For the last two years, Community Storehouse has seen a decrease in laid-off workers coming in for food and an increase in recipients of Supplemental Nutrition Assistance Program or SNAP (formerly known as food stamps) seeking food, Adkins said.

Among those in the SNAP group are people whose unemployment benefits have run out but they are not counted as unemployed even though they still are looking for jobs, Adkins said. Also in that group are some elderly and disabled people and others whose SNAP benefits do not last the whole month, Adkins said.

Laid-off workers drawing unemployment and counted as unemployed who come to Community Storehouse for food tend to come on a temporary basis, Adkins said. But those whose unemployment has run out, are looking for work but not counted as unemployed and are drawing SNAP benefits, as well as other people drawing SNAP benefits, tend to be chronically in need of food from Community Storehouse, Adkins said.
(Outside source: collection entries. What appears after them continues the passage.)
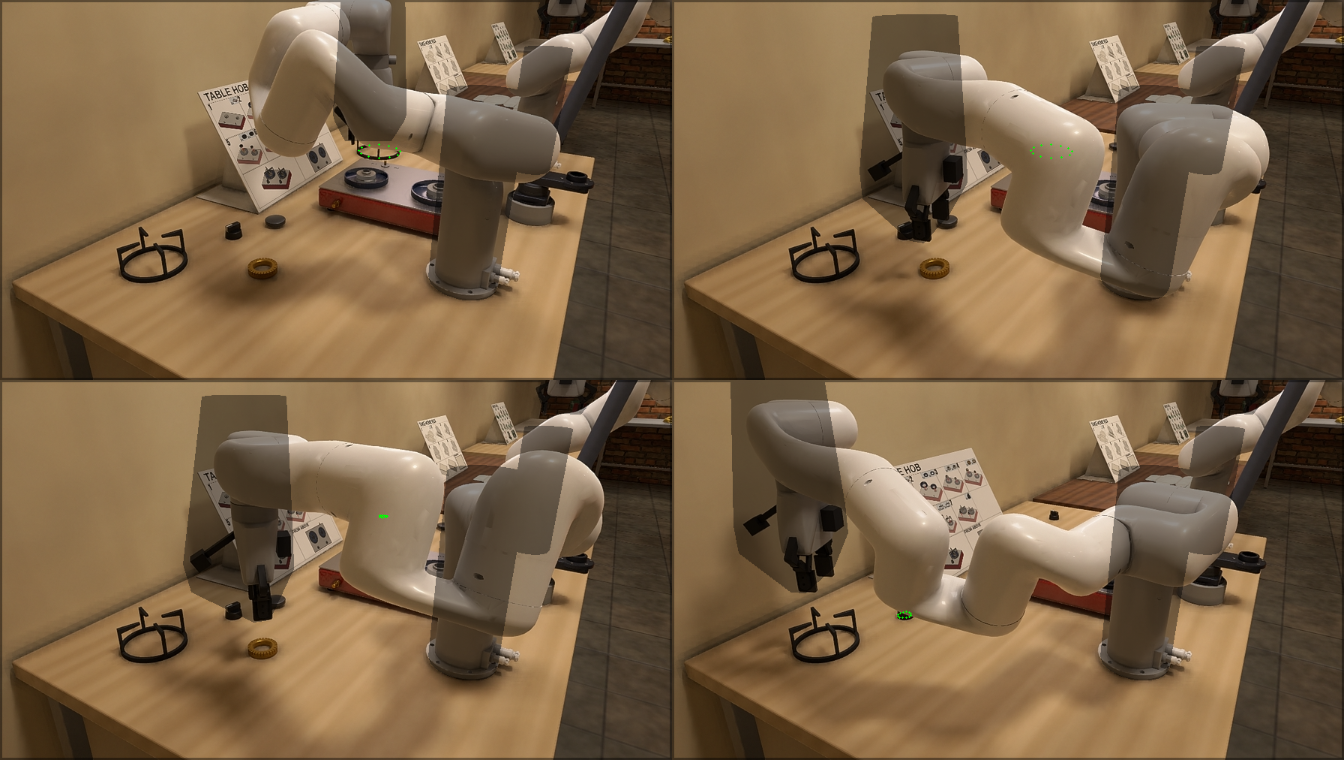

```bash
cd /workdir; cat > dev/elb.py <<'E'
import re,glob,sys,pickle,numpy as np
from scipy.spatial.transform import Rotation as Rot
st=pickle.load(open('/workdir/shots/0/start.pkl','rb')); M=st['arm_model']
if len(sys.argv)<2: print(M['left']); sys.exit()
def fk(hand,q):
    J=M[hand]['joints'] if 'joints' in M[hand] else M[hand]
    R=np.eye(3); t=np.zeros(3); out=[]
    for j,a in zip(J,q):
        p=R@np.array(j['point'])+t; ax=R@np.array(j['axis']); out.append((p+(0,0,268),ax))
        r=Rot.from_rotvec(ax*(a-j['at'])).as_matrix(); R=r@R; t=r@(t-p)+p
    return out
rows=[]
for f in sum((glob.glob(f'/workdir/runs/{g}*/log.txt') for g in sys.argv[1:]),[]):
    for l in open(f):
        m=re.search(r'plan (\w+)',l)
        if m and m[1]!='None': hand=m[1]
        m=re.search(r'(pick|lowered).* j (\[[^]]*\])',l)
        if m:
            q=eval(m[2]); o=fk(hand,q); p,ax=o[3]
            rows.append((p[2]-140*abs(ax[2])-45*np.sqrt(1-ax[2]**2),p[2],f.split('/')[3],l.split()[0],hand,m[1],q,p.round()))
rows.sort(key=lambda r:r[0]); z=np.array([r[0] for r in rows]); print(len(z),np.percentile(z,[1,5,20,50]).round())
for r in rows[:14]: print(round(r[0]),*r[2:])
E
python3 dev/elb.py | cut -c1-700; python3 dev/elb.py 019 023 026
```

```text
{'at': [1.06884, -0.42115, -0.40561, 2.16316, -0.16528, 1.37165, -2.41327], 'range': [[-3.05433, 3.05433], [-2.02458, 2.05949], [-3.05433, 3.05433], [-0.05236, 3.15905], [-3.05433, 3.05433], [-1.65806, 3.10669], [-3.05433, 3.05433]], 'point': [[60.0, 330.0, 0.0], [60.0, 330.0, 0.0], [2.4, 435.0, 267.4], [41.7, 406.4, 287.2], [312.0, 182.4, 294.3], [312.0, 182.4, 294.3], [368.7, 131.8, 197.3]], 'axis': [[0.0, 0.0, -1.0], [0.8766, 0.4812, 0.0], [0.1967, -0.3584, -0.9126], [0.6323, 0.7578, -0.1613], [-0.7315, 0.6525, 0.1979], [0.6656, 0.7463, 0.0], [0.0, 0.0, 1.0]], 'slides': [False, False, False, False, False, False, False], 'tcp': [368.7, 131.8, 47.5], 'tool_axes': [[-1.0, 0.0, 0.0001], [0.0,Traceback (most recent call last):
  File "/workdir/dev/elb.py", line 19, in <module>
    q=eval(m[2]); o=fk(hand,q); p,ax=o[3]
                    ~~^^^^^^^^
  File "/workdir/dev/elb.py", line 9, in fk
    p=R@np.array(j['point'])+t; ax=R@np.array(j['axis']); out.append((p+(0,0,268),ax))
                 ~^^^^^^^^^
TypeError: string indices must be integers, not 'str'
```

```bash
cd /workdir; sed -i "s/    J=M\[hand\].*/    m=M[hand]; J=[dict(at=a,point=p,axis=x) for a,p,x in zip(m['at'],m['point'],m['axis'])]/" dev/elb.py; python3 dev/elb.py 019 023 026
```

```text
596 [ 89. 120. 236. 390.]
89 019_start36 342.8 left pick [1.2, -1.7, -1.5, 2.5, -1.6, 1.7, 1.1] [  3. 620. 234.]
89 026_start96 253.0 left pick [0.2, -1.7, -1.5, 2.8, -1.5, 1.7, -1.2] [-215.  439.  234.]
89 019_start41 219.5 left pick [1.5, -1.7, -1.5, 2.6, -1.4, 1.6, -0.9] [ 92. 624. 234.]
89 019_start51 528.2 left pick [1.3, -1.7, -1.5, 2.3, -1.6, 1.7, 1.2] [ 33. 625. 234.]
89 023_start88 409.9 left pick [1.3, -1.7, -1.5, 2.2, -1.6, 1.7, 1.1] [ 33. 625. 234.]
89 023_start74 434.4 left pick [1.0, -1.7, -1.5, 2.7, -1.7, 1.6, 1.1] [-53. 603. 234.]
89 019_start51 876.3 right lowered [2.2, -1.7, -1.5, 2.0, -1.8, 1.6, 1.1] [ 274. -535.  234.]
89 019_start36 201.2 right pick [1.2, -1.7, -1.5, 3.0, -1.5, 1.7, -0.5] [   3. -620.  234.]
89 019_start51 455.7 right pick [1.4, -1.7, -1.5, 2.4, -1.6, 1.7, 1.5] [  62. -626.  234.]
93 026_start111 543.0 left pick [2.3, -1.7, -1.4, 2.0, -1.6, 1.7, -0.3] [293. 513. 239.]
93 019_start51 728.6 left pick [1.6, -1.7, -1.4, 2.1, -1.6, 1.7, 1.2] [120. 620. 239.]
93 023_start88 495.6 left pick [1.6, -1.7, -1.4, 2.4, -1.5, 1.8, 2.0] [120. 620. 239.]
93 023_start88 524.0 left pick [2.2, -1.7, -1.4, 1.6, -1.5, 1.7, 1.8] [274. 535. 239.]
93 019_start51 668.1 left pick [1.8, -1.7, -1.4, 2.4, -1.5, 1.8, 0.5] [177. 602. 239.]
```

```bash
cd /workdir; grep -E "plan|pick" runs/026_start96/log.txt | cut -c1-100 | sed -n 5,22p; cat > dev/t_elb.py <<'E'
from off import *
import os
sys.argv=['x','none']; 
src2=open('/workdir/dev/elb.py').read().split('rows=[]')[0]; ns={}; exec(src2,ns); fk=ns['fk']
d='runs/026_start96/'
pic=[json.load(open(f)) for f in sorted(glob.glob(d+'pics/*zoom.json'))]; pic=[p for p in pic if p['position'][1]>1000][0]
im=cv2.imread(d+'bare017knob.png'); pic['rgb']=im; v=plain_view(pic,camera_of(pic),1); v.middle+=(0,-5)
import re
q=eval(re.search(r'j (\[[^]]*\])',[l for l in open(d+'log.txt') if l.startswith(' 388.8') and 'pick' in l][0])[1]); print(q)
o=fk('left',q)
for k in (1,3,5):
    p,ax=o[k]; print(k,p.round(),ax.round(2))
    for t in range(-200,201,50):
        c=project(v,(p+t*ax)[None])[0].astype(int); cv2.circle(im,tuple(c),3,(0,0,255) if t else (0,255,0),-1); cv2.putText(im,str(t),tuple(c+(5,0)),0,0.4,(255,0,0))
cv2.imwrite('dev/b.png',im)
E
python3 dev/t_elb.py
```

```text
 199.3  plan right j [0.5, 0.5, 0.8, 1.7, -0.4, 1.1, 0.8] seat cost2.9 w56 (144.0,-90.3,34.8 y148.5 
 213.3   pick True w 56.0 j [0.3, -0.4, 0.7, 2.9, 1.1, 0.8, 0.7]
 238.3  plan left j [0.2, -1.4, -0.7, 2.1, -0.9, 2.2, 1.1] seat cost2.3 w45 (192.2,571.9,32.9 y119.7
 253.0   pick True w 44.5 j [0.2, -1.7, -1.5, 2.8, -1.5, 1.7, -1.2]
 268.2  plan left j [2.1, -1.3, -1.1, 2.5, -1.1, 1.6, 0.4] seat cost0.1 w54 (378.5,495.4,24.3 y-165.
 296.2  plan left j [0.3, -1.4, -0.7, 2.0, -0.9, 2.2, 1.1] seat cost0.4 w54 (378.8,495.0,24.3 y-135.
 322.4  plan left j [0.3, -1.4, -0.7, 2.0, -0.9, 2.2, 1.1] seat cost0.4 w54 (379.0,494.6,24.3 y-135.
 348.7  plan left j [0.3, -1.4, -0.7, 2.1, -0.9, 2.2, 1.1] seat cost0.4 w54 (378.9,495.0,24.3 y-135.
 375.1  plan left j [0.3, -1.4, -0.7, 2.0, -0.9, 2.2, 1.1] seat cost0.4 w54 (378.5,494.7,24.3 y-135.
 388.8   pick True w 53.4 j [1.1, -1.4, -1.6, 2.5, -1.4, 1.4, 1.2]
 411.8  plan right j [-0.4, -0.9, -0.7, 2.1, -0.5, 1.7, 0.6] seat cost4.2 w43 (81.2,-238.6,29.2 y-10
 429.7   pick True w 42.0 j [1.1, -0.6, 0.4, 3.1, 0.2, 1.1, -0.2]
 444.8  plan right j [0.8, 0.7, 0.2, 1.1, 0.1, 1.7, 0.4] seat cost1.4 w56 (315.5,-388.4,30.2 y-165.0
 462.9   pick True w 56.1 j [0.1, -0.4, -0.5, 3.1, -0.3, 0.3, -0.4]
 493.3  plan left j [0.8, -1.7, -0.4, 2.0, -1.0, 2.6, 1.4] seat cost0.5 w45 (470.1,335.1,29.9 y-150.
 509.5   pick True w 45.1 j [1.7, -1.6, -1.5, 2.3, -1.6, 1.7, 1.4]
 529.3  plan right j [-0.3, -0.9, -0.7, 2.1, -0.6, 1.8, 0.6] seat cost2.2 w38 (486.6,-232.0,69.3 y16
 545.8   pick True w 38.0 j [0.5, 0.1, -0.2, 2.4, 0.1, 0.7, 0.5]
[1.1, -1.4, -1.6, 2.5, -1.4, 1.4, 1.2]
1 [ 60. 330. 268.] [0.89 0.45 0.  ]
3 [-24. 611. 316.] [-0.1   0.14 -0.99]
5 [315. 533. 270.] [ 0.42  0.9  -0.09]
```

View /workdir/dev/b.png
“They’re going to be back again and again,” Adkins said of the SNAP group.

“We’ve had more homeless people” coming to Community Storehouse for food, he said. He added that the number of homeless people the agency sees probably is less than 5 percent of the total number of people it serves.

As part of its verification process, Community Storehouse official(s) visited one middle-aged homeless woman who was living in what the woman called “kind of a house” in the woods. It was made up of parts of a house that had been dismantled and were leaning against trees, Adkins said.

He said Community Storehouse gets most of the food it distributes to families from grocery stores — food that otherwise would go to landfills.

“In 2013, Community Storehouse rescued 225,601 pounds of food,” Adkins said. “Every day Community Storehouse volunteers collect produce, dairy, meat, bakery, and shelf-stable items from local grocers. Thousands of pounds of high-quality, nutritious food that would otherwise be discarded is rescued and delivered to where it’s needed most.”

In addition to distributing food to families, Community Storehouse operates a school backpack program, providing children identified by school personnel as being at risk for hunger with “discreet backpacks, filled with nutritious, child-friendly foods,” Adkins said. “This program is designed to meet the needs of children who rely on free school meals as their only — or reliable — source of food.”

The backpack program serves about 585 children in the Henry County and Martinsville school divisions this school year, he said.

For example, he said one teacher reported: “Mark is a student in my classroom. He comes to school so hungry each morning that I make sure he eats two breakfasts before he leaves the cafeteria. At lunchtime, I personally take him through the line and put one of everything that is offered on his tray. He usually eats it all.

“I cannot be sure of his home life and what is offered there, but his clothes are often dirty and the wrong size for his wiry little body. He never brings a daily snack, like the rest of the children, and never packs his own lunch.”

Adkins estimates that individual donations for the backpack program are way down. In the last several months, he said, “We’ve probably had half the number of backpack buddies,” referring to people who donate $20 a month or a one-time donation of $200 to sponsor a child.

To make up for that and for other challenges in the agency’s budget, Adkins has devoted more time to seeking grants — with success, he said.

The agency received $10,000 in grants in 2012, but $80,000 in grants in 2013, he said. The grants in 2013 included $30,000 from the Hughes Memorial Foundation and Wal-Mart State Giving Foundation, among others.

Another budget challenge, Adkins said, is that sales from Community Storehouse’s thrift store on U.S. 220 south of Martinsville have declined because of competition from more thrift stores in the area.

Another factor is the number of bad weather days this winter when the store was closed, he said.

Adkins said Community Storehouse also needs more volunteers, especially those willing to serve on a consistent, regular basis, not just as part of court-ordered service or public assistance-ordered service.